For a PWH with MASLD, obesity, or T2D, the 2026 evidence supports GLP-1 initiation in the same way it does for HIV-negative adults, with three caveats: coordinate ART levels for atazanavir or rilpivirine, screen for lean mass loss, and understand that tesamorelin still occupies a specific niche for isolated visceral adiposity in normal-weight patients. The population that got locked out of every pivotal GLP-1 trial in the last decade is now the one where the mechanism arguably matters most.
Disclaimer
This article is for educational and research purposes only and is not medical advice.

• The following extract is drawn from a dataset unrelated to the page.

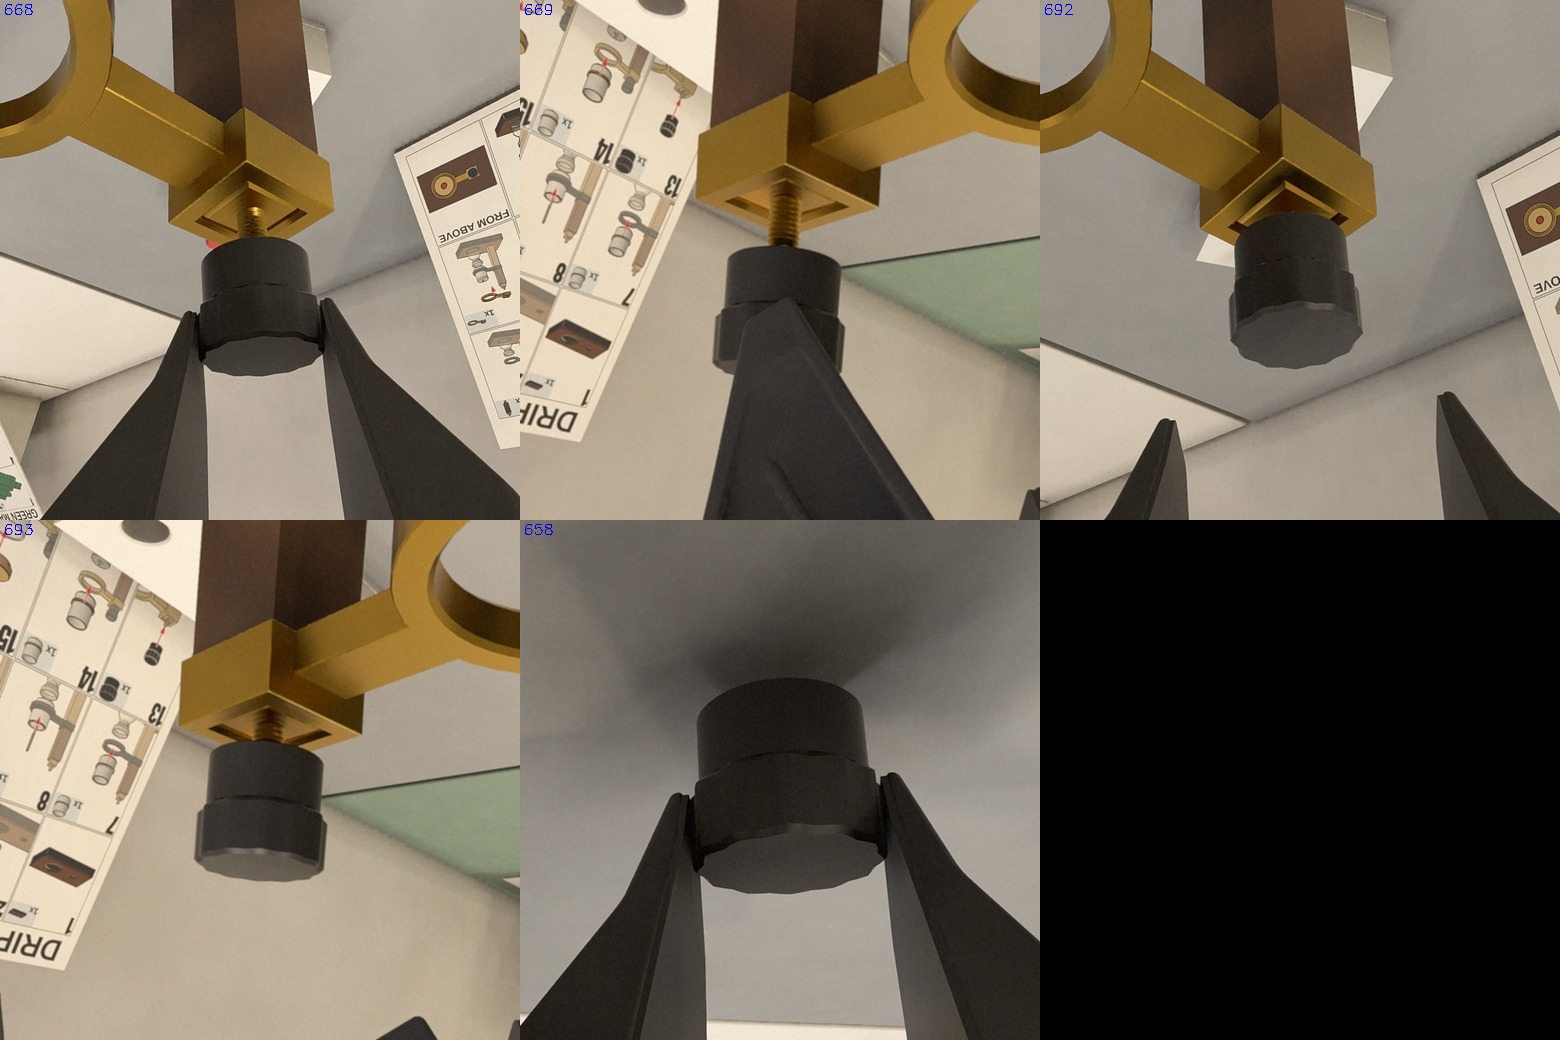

Semaglutide and tirzepatide are FDA-approved for type 2 diabetes and chronic weight management in HIV-negative populations; use in people living with HIV falls under general labeling and is not a distinct HIV-specific indication as of July 2026. The SLIM LIVER trial (A5371) was open-label and single-arm; the Eckard and McComsey lipohypertrophy trial is single-center. Epigenetic aging clocks are surrogate biomarkers, not proof of altered lifespan or healthspan. Drug-drug interaction data for GLP-1s with atazanavir and rilpivirine remain limited and are extrapolated from mechanistic considerations rather than dedicated PK studies. Any change to antiretroviral therapy, initiation of a GLP-1, or switching between tesamorelin and a GLP-1 should be made with a qualified HIV clinician familiar with the patient's regimen and comorbidities.